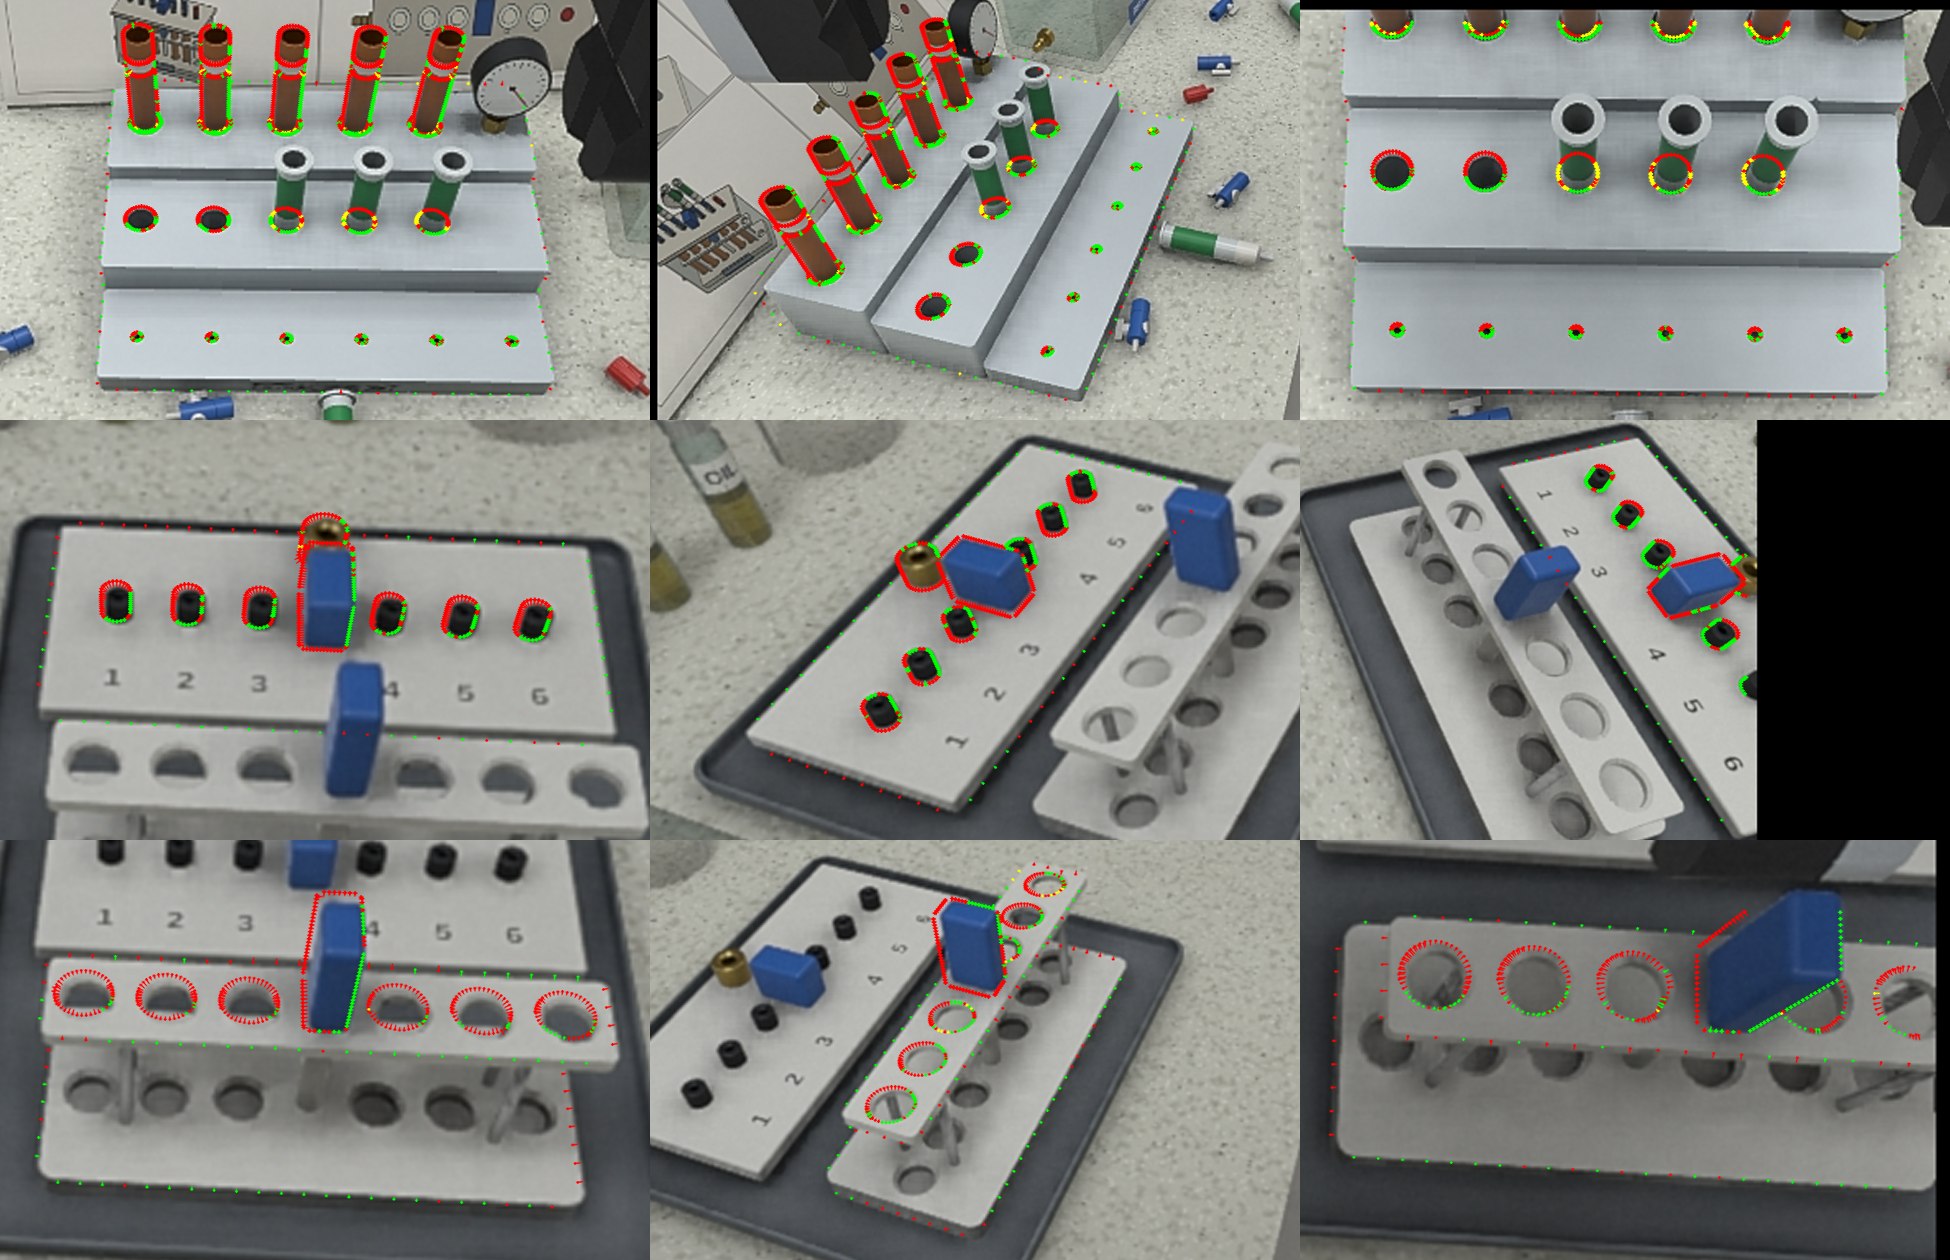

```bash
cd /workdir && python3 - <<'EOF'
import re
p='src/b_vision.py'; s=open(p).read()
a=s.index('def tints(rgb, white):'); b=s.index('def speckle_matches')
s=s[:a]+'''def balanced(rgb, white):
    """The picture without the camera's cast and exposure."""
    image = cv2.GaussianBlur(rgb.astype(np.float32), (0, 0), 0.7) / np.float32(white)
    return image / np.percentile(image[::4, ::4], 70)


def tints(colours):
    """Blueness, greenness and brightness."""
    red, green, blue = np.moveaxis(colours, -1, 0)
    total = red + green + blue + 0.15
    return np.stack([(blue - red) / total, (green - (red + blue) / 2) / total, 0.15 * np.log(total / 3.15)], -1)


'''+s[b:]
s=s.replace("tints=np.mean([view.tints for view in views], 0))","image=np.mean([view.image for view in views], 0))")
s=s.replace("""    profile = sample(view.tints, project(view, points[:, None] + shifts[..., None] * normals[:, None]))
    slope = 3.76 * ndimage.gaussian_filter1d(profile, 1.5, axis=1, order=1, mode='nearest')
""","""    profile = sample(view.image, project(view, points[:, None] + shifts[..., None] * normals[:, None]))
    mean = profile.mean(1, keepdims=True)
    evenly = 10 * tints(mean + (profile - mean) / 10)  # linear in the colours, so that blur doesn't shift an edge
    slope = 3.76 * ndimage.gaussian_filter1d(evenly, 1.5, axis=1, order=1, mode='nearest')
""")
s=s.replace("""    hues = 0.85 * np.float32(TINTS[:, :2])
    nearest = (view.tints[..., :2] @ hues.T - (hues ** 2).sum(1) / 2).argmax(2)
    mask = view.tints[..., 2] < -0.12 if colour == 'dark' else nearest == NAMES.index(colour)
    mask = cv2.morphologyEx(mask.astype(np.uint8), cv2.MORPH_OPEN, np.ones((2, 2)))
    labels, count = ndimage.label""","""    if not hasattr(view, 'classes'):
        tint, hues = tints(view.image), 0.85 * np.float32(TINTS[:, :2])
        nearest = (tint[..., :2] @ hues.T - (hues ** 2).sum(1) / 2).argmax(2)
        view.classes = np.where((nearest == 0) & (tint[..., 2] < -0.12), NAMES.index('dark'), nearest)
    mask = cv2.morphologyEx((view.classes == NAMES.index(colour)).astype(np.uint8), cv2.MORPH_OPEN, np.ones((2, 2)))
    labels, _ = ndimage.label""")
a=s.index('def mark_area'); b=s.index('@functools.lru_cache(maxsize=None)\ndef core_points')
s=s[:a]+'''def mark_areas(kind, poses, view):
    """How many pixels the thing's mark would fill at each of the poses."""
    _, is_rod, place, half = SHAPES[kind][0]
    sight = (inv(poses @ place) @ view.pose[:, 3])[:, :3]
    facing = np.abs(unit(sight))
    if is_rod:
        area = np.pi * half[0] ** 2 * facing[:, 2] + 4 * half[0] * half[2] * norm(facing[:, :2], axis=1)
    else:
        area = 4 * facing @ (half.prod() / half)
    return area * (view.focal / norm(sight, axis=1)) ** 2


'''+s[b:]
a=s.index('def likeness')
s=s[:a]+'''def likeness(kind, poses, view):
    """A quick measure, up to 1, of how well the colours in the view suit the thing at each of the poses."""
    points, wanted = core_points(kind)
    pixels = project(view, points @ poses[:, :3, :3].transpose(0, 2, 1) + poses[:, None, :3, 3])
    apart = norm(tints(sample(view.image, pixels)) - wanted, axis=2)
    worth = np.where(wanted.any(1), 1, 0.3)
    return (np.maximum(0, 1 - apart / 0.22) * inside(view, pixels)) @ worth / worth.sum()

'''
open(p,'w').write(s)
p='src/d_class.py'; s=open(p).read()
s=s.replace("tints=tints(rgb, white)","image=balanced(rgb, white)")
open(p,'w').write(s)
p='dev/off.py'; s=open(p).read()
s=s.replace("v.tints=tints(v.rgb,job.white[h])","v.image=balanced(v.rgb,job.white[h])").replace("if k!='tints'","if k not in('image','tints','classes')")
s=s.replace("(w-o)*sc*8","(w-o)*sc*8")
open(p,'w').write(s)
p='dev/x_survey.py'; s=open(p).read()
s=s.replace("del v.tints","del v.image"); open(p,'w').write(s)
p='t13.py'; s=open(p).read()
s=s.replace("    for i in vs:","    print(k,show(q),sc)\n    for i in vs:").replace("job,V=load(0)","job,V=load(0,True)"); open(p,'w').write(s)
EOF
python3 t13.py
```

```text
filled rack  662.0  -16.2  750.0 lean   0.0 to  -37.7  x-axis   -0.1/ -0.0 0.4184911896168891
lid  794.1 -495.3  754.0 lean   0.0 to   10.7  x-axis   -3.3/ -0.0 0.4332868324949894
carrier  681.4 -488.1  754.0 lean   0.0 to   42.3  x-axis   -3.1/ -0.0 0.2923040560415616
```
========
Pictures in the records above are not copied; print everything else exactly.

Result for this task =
```bash
cd /workdir && python3 - <<'EOF'
import re
p='src/b_vision.py'; s=open(p).read()
a=s.index('def tints(rgb, white):'); b=s.index('def speckle_matches')
s=s[:a]+'''def balanced(rgb, white):
    """The picture without the camera's cast and exposure."""
    image = cv2.GaussianBlur(rgb.astype(np.float32), (0, 0), 0.7) / np.float32(white)
    return image / np.percentile(image[::4, ::4], 70)


def tints(colours):
    """Blueness, greenness and brightness."""
    red, green, blue = np.moveaxis(colours, -1, 0)
    total = red + green + blue + 0.15
    return np.stack([(blue - red) / total, (green - (red + blue) / 2) / total, 0.15 * np.log(total / 3.15)], -1)


'''+s[b:]
s=s.replace("tints=np.mean([view.tints for view in views], 0))","image=np.mean([view.image for view in views], 0))")
s=s.replace("""    profile = sample(view.tints, project(view, points[:, None] + shifts[..., None] * normals[:, None]))
    slope = 3.76 * ndimage.gaussian_filter1d(profile, 1.5, axis=1, order=1, mode='nearest')
""","""    profile = sample(view.image, project(view, points[:, None] + shifts[..., None] * normals[:, None]))
    mean = profile.mean(1, keepdims=True)
    evenly = 10 * tints(mean + (profile - mean) / 10)  # linear in the colours, so that blur doesn't shift an edge
    slope = 3.76 * ndimage.gaussian_filter1d(evenly, 1.5, axis=1, order=1, mode='nearest')
""")
s=s.replace("""    hues = 0.85 * np.float32(TINTS[:, :2])
    nearest = (view.tints[..., :2] @ hues.T - (hues ** 2).sum(1) / 2).argmax(2)
    mask = view.tints[..., 2] < -0.12 if colour == 'dark' else nearest == NAMES.index(colour)
    mask = cv2.morphologyEx(mask.astype(np.uint8), cv2.MORPH_OPEN, np.ones((2, 2)))
    labels, count = ndimage.label""","""    if not hasattr(view, 'classes'):
        tint, hues = tints(view.image), 0.85 * np.float32(TINTS[:, :2])
        nearest = (tint[..., :2] @ hues.T - (hues ** 2).sum(1) / 2).argmax(2)
        view.classes = np.where((nearest == 0) & (tint[..., 2] < -0.12), NAMES.index('dark'), nearest)
    mask = cv2.morphologyEx((view.classes == NAMES.index(colour)).astype(np.uint8), cv2.MORPH_OPEN, np.ones((2, 2)))
    labels, _ = ndimage.label""")
a=s.index('def mark_area'); b=s.index('@functools.lru_cache(maxsize=None)\ndef core_points')
s=s[:a]+'''def mark_areas(kind, poses, view):
    """How many pixels the thing's mark would fill at each of the poses."""
    _, is_rod, place, half = SHAPES[kind][0]
    sight = (inv(poses @ place) @ view.pose[:, 3])[:, :3]
    facing = np.abs(unit(sight))
    if is_rod:
        area = np.pi * half[0] ** 2 * facing[:, 2] + 4 * half[0] * half[2] * norm(facing[:, :2], axis=1)
    else:
        area = 4 * facing @ (half.prod() / half)
    return area * (view.focal / norm(sight, axis=1)) ** 2


'''+s[b:]
a=s.index('def likeness')
s=s[:a]+'''def likeness(kind, poses, view):
    """A quick measure, up to 1, of how well the colours in the view suit the thing at each of the poses."""
    points, wanted = core_points(kind)
    pixels = project(view, points @ poses[:, :3, :3].transpose(0, 2, 1) + poses[:, None, :3, 3])
    apart = norm(tints(sample(view.image, pixels)) - wanted, axis=2)
    worth = np.where(wanted.any(1), 1, 0.3)
    return (np.maximum(0, 1 - apart / 0.22) * inside(view, pixels)) @ worth / worth.sum()

'''
open(p,'w').write(s)
p='src/d_class.py'; s=open(p).read()
s=s.replace("tints=tints(rgb, white)","image=balanced(rgb, white)")
open(p,'w').write(s)
p='dev/off.py'; s=open(p).read()
s=s.replace("v.tints=tints(v.rgb,job.white[h])","v.image=balanced(v.rgb,job.white[h])").replace("if k!='tints'","if k not in('image','tints','classes')")
s=s.replace("(w-o)*sc*8","(w-o)*sc*8")
open(p,'w').write(s)
p='dev/x_survey.py'; s=open(p).read()
s=s.replace("del v.tints","del v.image"); open(p,'w').write(s)
p='t13.py'; s=open(p).read()
s=s.replace("    for i in vs:","    print(k,show(q),sc)\n    for i in vs:").replace("job,V=load(0)","job,V=load(0,True)"); open(p,'w').write(s)
EOF
python3 t13.py
```

```text
filled rack  662.0  -16.2  750.0 lean   0.0 to  -37.7  x-axis   -0.1/ -0.0 0.4184911896168891
lid  794.1 -495.3  754.0 lean   0.0 to   10.7  x-axis   -3.3/ -0.0 0.4332868324949894
carrier  681.4 -488.1  754.0 lean   0.0 to   42.3  x-axis   -3.1/ -0.0 0.2923040560415616
```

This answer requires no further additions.